STEARS, JOHN

Contributed by: The James Bond Movie Encyclopedia by Steven Jay Rubin

(August 25, 1934–April 28, 1999): Two-time Oscar-winning British special effects expert who worked on the first six James Bond movies. Stears created and destroyed the miniature bauxite mine for Dr. No; blew up the SPECTRE helicopter and speedboats in From Russia with Love; flew the private and presidential jets in Goldfinger; and destroyed the Disco Volante hydrofoil and cocoon in Thunderball, for which he won his first Oscar. On You Only Live Twice, with its outer space sequences and helicopter chases, he would be kept particularly busy. And that space experience would be advantageous later in his career, when he was called on to create the effects for George Lucas’s Star Wars, for which he won his second Oscar for special effects. Stears also worked on On Her Majesty’s Secret Service. His crew throughout his Bond association included Frank George (engineer and effects), Jimmy Snow (floor effects and engineer), Bert Luxford (engineer), Joe Fitt (prop man and effects), and Charlie Dodds (effects rigger).

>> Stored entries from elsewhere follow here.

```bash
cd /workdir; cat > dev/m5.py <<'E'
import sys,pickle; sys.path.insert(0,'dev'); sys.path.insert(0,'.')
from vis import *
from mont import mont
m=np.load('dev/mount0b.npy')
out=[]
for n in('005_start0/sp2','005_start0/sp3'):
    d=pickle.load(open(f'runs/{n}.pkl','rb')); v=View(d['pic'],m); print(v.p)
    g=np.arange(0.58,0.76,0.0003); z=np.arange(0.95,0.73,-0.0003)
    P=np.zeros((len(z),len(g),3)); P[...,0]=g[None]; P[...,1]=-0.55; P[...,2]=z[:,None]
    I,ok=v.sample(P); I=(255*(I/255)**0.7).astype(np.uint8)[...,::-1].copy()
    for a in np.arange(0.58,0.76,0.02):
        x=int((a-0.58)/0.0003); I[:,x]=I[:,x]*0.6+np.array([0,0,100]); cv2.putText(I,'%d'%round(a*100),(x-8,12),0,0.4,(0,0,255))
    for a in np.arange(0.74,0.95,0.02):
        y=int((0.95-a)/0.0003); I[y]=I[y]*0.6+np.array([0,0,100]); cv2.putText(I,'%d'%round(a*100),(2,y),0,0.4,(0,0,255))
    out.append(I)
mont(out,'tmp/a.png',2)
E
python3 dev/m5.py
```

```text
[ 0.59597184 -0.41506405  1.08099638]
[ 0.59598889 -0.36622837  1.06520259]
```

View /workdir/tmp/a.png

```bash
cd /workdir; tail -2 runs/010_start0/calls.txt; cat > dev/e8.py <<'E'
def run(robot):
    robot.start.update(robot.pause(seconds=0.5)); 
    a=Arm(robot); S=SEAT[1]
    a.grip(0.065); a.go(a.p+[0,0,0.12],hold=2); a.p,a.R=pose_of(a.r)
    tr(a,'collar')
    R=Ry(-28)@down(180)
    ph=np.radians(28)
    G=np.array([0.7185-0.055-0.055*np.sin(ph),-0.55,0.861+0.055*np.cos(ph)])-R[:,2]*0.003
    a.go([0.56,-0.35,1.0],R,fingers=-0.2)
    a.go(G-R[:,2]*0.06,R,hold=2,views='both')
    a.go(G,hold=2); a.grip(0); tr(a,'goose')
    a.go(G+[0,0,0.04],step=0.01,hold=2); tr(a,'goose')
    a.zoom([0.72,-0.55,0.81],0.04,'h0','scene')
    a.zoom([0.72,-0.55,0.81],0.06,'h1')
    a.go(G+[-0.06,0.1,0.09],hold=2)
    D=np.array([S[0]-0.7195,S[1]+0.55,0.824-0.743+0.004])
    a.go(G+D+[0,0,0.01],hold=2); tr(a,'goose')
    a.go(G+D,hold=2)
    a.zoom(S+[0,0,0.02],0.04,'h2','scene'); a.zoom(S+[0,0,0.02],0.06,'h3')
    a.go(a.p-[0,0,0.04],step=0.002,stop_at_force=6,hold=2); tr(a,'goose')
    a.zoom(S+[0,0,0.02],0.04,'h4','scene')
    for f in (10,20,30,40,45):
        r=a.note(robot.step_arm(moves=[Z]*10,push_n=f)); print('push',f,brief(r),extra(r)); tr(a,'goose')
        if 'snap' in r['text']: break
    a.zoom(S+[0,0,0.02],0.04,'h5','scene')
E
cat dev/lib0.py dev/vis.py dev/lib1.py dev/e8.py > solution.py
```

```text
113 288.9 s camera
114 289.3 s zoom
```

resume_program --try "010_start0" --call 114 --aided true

A native of Uxbridge, Hillingdon, Middlesex, England, Stears made his motion picture debut as a model aircraft builder for future 007 director Lewis Gilbert on the biographical war drama Reach for the Sky (1956), a film that featured future Bond players Sydney Tafler (The Spy Who Loved Me), Eric Pohlmann (From Russia with Love), and Peter Burton (Dr. No). He returned to work with Gilbert on the splendid Sink the Bismarck! (1960), then made his special effects debut on producers Albert R. Broccoli and Harry Saltzman’s Bob Hope comedy Call Me Bwana (1963).